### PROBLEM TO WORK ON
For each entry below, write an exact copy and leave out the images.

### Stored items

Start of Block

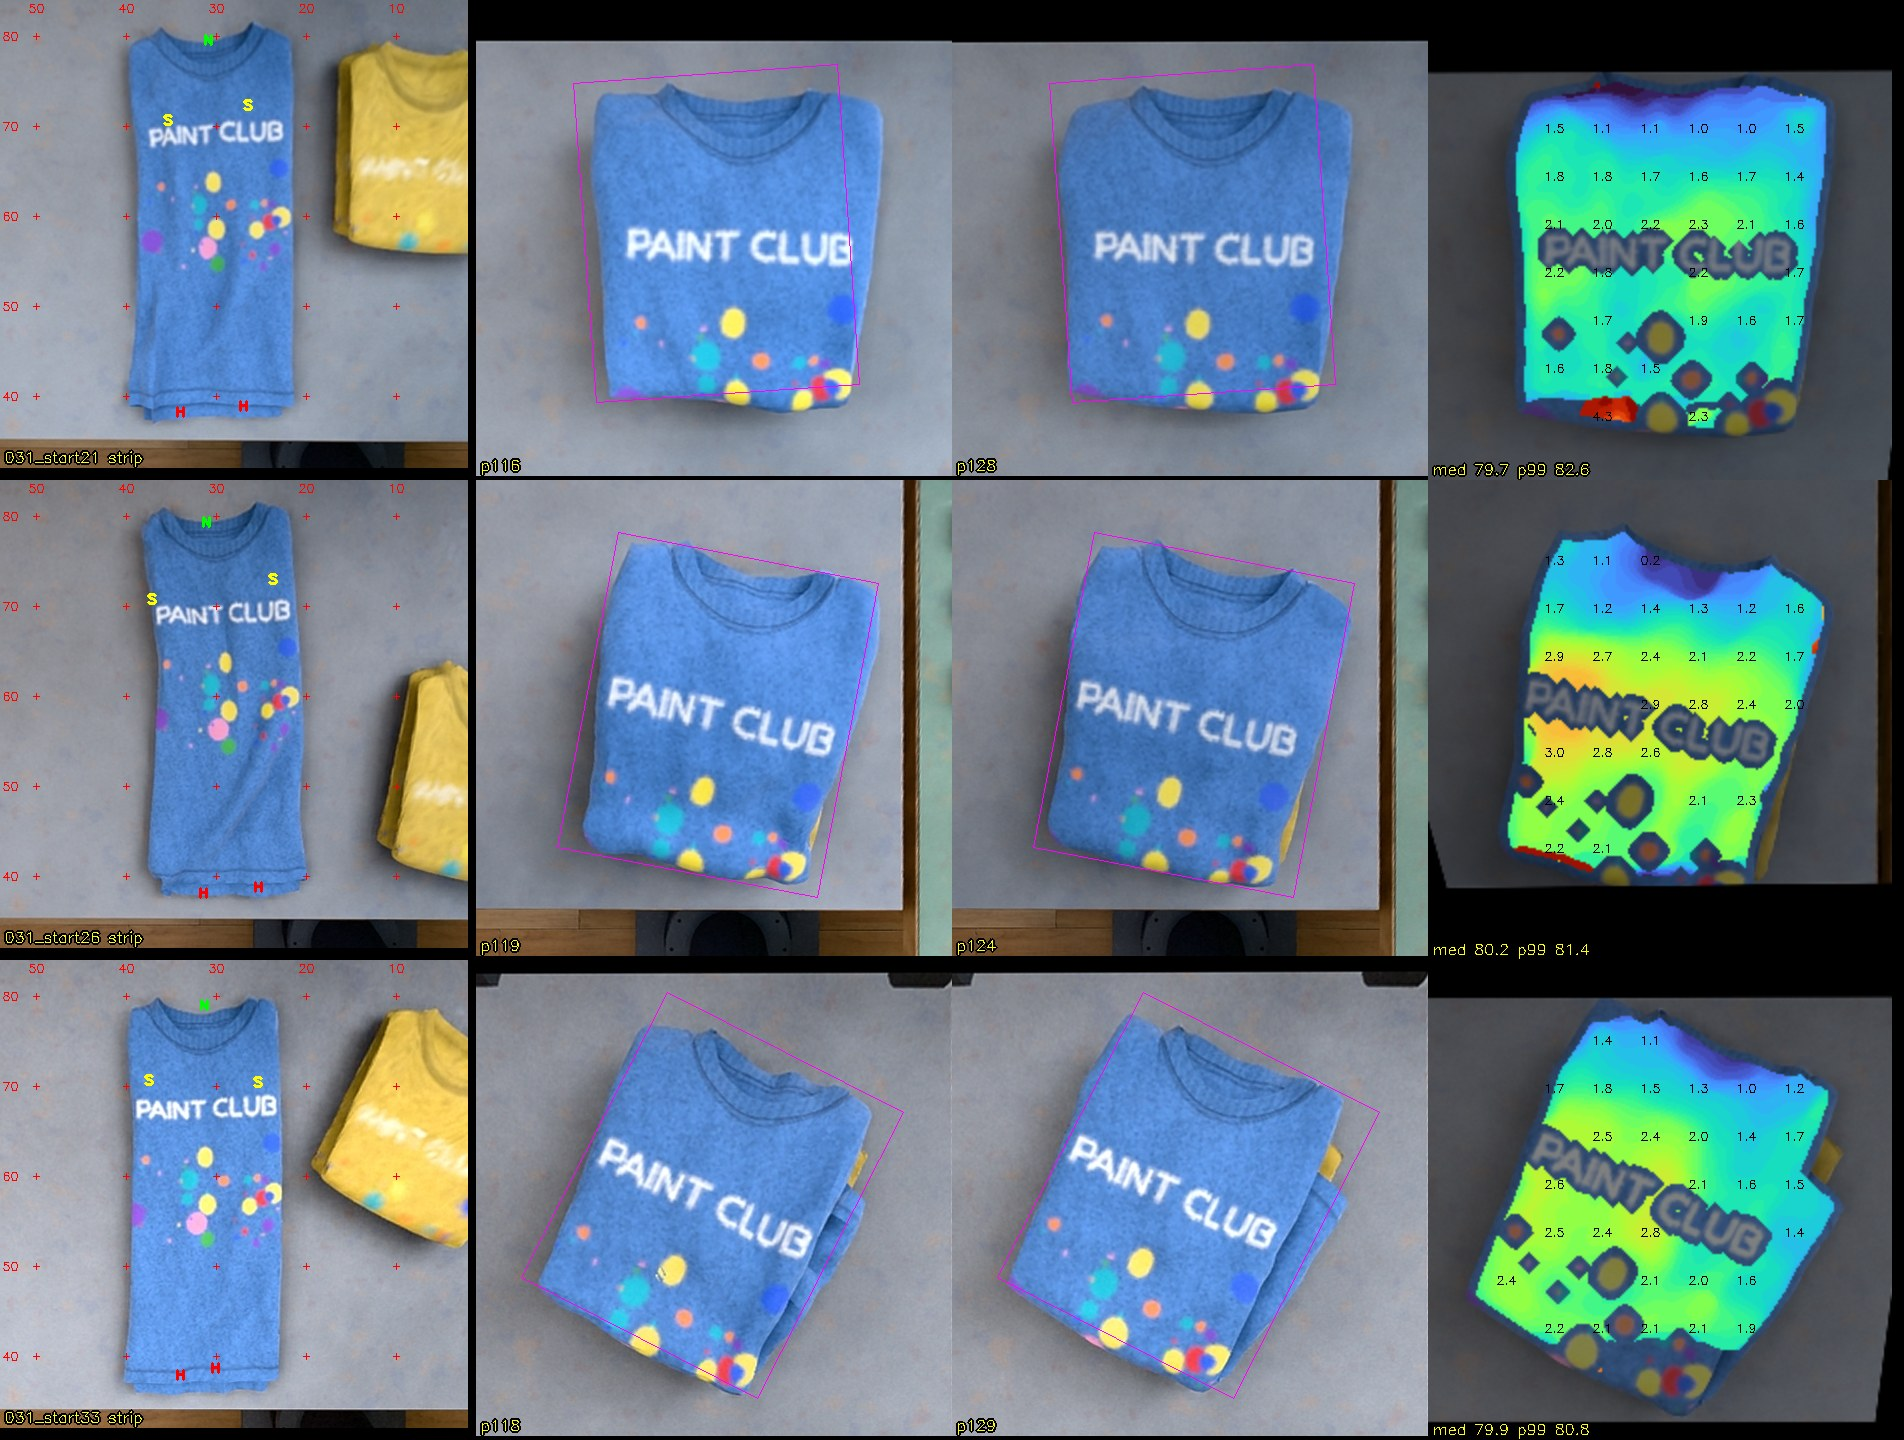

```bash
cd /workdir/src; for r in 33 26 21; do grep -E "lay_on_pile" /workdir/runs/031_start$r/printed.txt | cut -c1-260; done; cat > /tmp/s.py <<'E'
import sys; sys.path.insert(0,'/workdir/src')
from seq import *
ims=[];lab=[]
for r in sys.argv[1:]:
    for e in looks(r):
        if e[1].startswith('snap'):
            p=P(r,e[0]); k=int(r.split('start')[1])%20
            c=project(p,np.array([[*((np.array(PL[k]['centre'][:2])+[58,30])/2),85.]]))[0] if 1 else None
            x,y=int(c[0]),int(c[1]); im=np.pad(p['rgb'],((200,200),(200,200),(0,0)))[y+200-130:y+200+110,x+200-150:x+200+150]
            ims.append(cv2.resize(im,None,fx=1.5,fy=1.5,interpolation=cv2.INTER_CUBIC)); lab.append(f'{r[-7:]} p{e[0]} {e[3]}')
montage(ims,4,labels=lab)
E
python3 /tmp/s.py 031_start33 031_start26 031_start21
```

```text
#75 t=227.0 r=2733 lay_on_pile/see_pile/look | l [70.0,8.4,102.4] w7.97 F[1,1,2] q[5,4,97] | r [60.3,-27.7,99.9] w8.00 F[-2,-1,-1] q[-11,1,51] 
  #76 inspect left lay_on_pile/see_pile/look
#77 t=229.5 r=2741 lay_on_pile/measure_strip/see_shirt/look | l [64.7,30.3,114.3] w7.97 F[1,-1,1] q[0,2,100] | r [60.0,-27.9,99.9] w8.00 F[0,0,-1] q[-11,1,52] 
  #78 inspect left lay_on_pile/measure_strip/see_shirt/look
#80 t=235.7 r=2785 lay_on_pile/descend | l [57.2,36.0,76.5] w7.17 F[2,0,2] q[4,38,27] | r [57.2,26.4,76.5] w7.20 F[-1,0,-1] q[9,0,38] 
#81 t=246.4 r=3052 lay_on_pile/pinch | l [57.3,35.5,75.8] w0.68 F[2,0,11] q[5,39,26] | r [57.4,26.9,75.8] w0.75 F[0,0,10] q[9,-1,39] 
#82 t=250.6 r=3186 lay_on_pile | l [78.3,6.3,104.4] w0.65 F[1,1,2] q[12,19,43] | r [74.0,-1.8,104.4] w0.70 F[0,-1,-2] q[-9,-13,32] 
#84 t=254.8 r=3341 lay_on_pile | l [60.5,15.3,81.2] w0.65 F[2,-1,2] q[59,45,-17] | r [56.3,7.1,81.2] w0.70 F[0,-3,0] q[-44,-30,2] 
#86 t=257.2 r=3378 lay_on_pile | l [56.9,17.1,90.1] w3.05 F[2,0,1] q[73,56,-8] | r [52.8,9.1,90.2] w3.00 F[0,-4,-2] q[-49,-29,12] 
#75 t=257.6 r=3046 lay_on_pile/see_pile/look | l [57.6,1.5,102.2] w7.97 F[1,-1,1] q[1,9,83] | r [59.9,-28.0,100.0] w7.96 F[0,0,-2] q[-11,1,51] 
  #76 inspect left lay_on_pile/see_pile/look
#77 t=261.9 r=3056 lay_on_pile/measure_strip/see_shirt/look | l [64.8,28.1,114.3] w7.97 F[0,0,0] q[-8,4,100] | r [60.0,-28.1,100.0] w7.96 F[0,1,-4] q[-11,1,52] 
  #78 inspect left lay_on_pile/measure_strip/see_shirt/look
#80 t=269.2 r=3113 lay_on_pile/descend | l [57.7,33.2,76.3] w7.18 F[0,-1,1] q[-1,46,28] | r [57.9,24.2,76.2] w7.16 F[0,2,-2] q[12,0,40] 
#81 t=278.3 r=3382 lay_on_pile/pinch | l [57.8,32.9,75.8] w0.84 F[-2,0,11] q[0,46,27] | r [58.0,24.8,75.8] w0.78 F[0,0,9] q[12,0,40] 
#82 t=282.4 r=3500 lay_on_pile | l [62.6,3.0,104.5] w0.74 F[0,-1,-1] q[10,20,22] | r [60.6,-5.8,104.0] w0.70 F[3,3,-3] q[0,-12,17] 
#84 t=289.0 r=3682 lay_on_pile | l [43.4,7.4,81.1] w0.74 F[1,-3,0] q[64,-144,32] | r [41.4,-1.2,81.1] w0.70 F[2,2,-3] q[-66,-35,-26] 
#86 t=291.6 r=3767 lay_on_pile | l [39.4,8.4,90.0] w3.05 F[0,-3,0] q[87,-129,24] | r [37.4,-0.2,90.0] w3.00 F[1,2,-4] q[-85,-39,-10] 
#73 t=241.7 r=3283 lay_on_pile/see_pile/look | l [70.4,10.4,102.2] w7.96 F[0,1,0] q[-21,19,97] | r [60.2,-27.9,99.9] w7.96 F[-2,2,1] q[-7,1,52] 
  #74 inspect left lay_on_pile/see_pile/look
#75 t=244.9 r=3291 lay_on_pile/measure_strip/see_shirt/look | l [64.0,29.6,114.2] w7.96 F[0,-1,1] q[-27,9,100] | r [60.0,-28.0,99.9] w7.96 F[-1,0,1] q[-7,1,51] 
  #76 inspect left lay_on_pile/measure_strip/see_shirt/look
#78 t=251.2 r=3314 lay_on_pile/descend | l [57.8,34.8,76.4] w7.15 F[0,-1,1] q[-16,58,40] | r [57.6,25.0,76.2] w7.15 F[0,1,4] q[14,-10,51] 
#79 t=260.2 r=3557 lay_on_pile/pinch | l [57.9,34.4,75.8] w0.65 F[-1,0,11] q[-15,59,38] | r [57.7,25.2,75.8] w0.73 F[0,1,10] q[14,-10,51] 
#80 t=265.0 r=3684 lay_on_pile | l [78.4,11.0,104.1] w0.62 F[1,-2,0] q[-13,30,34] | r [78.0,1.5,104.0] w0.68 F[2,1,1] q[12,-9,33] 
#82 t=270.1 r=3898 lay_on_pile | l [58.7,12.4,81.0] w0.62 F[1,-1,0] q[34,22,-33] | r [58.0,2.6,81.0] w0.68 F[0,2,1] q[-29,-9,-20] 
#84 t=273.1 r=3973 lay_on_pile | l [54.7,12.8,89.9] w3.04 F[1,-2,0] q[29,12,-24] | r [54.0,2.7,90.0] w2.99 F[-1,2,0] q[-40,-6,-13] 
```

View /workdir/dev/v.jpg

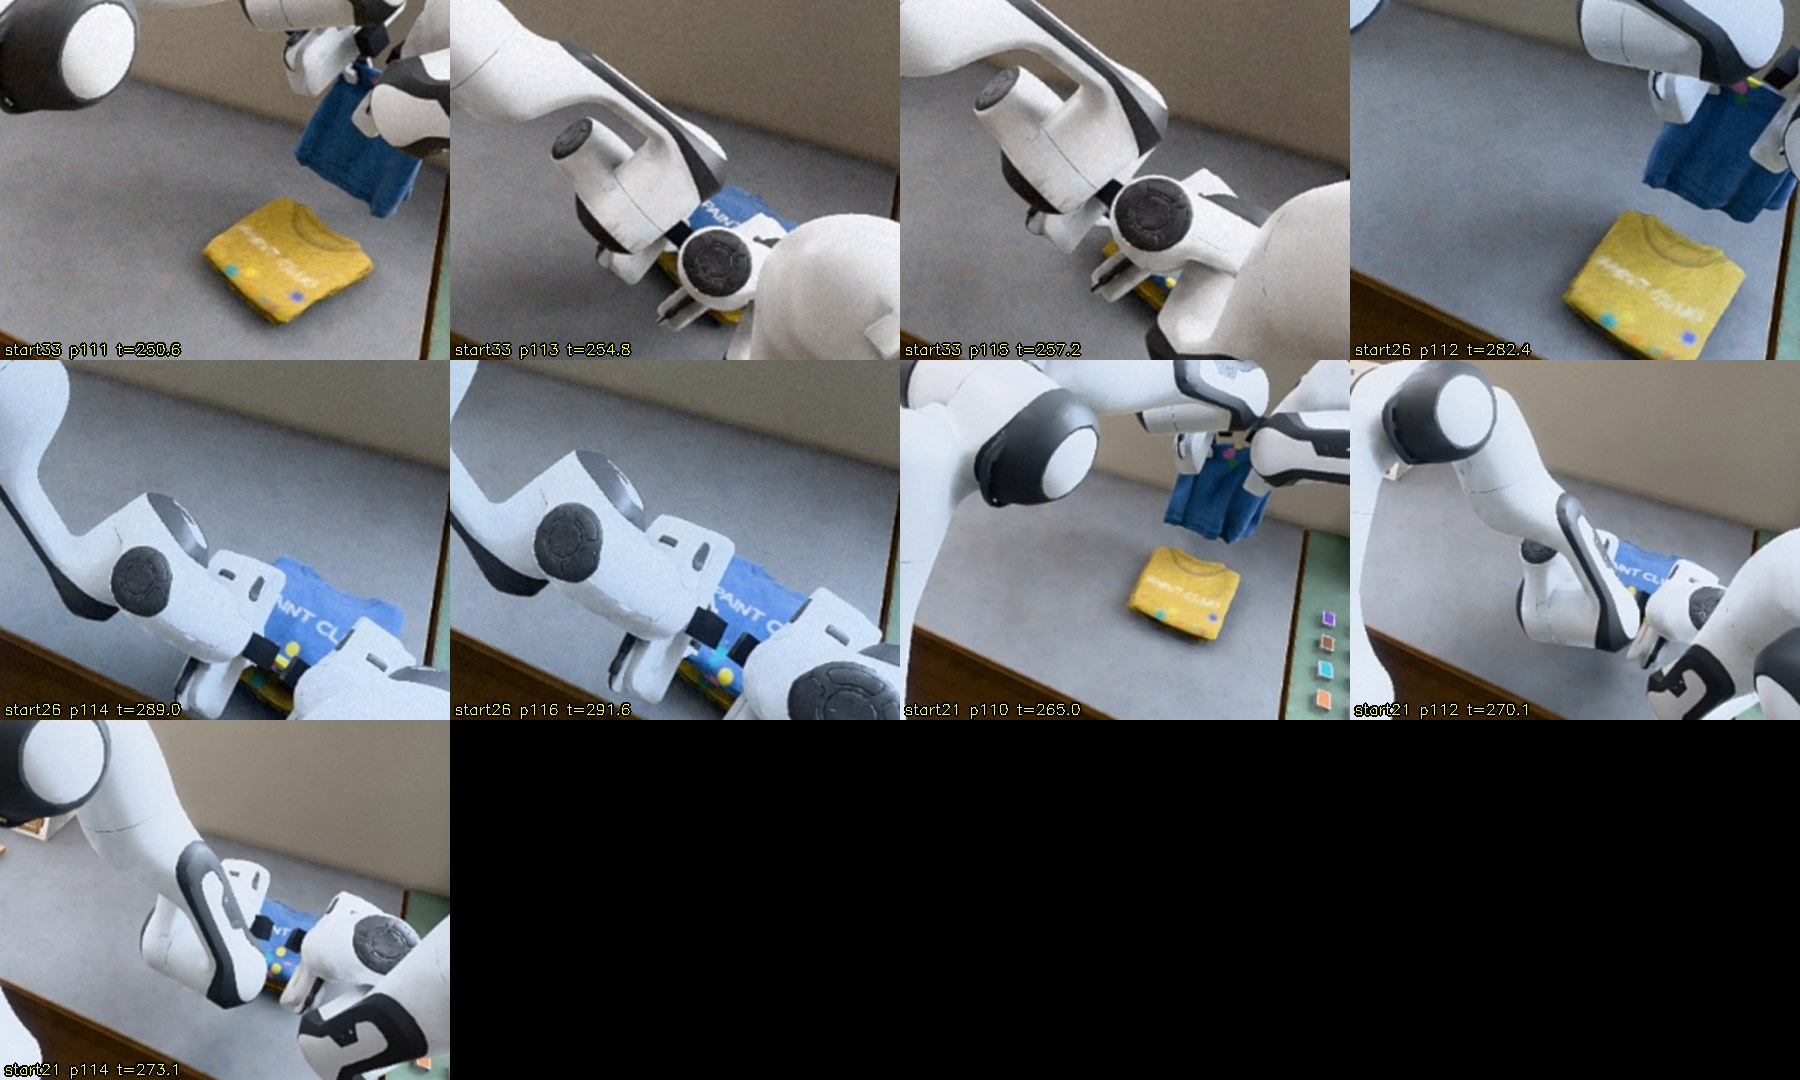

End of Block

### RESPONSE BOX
```bash
cd /workdir/src; for r in 33 26 21; do grep -E "lay_on_pile" /workdir/runs/031_start$r/printed.txt | cut -c1-260; done; cat > /tmp/s.py <<'E'
import sys; sys.path.insert(0,'/workdir/src')
from seq import *
ims=[];lab=[]
for r in sys.argv[1:]:
    for e in looks(r):
        if e[1].startswith('snap'):
            p=P(r,e[0]); k=int(r.split('start')[1])%20
            c=project(p,np.array([[*((np.array(PL[k]['centre'][:2])+[58,30])/2),85.]]))[0] if 1 else None
            x,y=int(c[0]),int(c[1]); im=np.pad(p['rgb'],((200,200),(200,200),(0,0)))[y+200-130:y+200+110,x+200-150:x+200+150]
            ims.append(cv2.resize(im,None,fx=1.5,fy=1.5,interpolation=cv2.INTER_CUBIC)); lab.append(f'{r[-7:]} p{e[0]} {e[3]}')
montage(ims,4,labels=lab)
E
python3 /tmp/s.py 031_start33 031_start26 031_start21
```

```text
#75 t=227.0 r=2733 lay_on_pile/see_pile/look | l [70.0,8.4,102.4] w7.97 F[1,1,2] q[5,4,97] | r [60.3,-27.7,99.9] w8.00 F[-2,-1,-1] q[-11,1,51] 
  #76 inspect left lay_on_pile/see_pile/look
#77 t=229.5 r=2741 lay_on_pile/measure_strip/see_shirt/look | l [64.7,30.3,114.3] w7.97 F[1,-1,1] q[0,2,100] | r [60.0,-27.9,99.9] w8.00 F[0,0,-1] q[-11,1,52] 
  #78 inspect left lay_on_pile/measure_strip/see_shirt/look
#80 t=235.7 r=2785 lay_on_pile/descend | l [57.2,36.0,76.5] w7.17 F[2,0,2] q[4,38,27] | r [57.2,26.4,76.5] w7.20 F[-1,0,-1] q[9,0,38] 
#81 t=246.4 r=3052 lay_on_pile/pinch | l [57.3,35.5,75.8] w0.68 F[2,0,11] q[5,39,26] | r [57.4,26.9,75.8] w0.75 F[0,0,10] q[9,-1,39] 
#82 t=250.6 r=3186 lay_on_pile | l [78.3,6.3,104.4] w0.65 F[1,1,2] q[12,19,43] | r [74.0,-1.8,104.4] w0.70 F[0,-1,-2] q[-9,-13,32] 
#84 t=254.8 r=3341 lay_on_pile | l [60.5,15.3,81.2] w0.65 F[2,-1,2] q[59,45,-17] | r [56.3,7.1,81.2] w0.70 F[0,-3,0] q[-44,-30,2] 
#86 t=257.2 r=3378 lay_on_pile | l [56.9,17.1,90.1] w3.05 F[2,0,1] q[73,56,-8] | r [52.8,9.1,90.2] w3.00 F[0,-4,-2] q[-49,-29,12] 
#75 t=257.6 r=3046 lay_on_pile/see_pile/look | l [57.6,1.5,102.2] w7.97 F[1,-1,1] q[1,9,83] | r [59.9,-28.0,100.0] w7.96 F[0,0,-2] q[-11,1,51] 
  #76 inspect left lay_on_pile/see_pile/look
#77 t=261.9 r=3056 lay_on_pile/measure_strip/see_shirt/look | l [64.8,28.1,114.3] w7.97 F[0,0,0] q[-8,4,100] | r [60.0,-28.1,100.0] w7.96 F[0,1,-4] q[-11,1,52] 
  #78 inspect left lay_on_pile/measure_strip/see_shirt/look
#80 t=269.2 r=3113 lay_on_pile/descend | l [57.7,33.2,76.3] w7.18 F[0,-1,1] q[-1,46,28] | r [57.9,24.2,76.2] w7.16 F[0,2,-2] q[12,0,40] 
#81 t=278.3 r=3382 lay_on_pile/pinch | l [57.8,32.9,75.8] w0.84 F[-2,0,11] q[0,46,27] | r [58.0,24.8,75.8] w0.78 F[0,0,9] q[12,0,40] 
#82 t=282.4 r=3500 lay_on_pile | l [62.6,3.0,104.5] w0.74 F[0,-1,-1] q[10,20,22] | r [60.6,-5.8,104.0] w0.70 F[3,3,-3] q[0,-12,17] 
#84 t=289.0 r=3682 lay_on_pile | l [43.4,7.4,81.1] w0.74 F[1,-3,0] q[64,-144,32] | r [41.4,-1.2,81.1] w0.70 F[2,2,-3] q[-66,-35,-26] 
#86 t=291.6 r=3767 lay_on_pile | l [39.4,8.4,90.0] w3.05 F[0,-3,0] q[87,-129,24] | r [37.4,-0.2,90.0] w3.00 F[1,2,-4] q[-85,-39,-10] 
#73 t=241.7 r=3283 lay_on_pile/see_pile/look | l [70.4,10.4,102.2] w7.96 F[0,1,0] q[-21,19,97] | r [60.2,-27.9,99.9] w7.96 F[-2,2,1] q[-7,1,52] 
  #74 inspect left lay_on_pile/see_pile/look
#75 t=244.9 r=3291 lay_on_pile/measure_strip/see_shirt/look | l [64.0,29.6,114.2] w7.96 F[0,-1,1] q[-27,9,100] | r [60.0,-28.0,99.9] w7.96 F[-1,0,1] q[-7,1,51] 
  #76 inspect left lay_on_pile/measure_strip/see_shirt/look
#78 t=251.2 r=3314 lay_on_pile/descend | l [57.8,34.8,76.4] w7.15 F[0,-1,1] q[-16,58,40] | r [57.6,25.0,76.2] w7.15 F[0,1,4] q[14,-10,51] 
#79 t=260.2 r=3557 lay_on_pile/pinch | l [57.9,34.4,75.8] w0.65 F[-1,0,11] q[-15,59,38] | r [57.7,25.2,75.8] w0.73 F[0,1,10] q[14,-10,51] 
#80 t=265.0 r=3684 lay_on_pile | l [78.4,11.0,104.1] w0.62 F[1,-2,0] q[-13,30,34] | r [78.0,1.5,104.0] w0.68 F[2,1,1] q[12,-9,33] 
#82 t=270.1 r=3898 lay_on_pile | l [58.7,12.4,81.0] w0.62 F[1,-1,0] q[34,22,-33] | r [58.0,2.6,81.0] w0.68 F[0,2,1] q[-29,-9,-20] 
#84 t=273.1 r=3973 lay_on_pile | l [54.7,12.8,89.9] w3.04 F[1,-2,0] q[29,12,-24] | r [54.0,2.7,90.0] w2.99 F[-1,2,0] q[-40,-6,-13] 
```

View /workdir/dev/v.jpg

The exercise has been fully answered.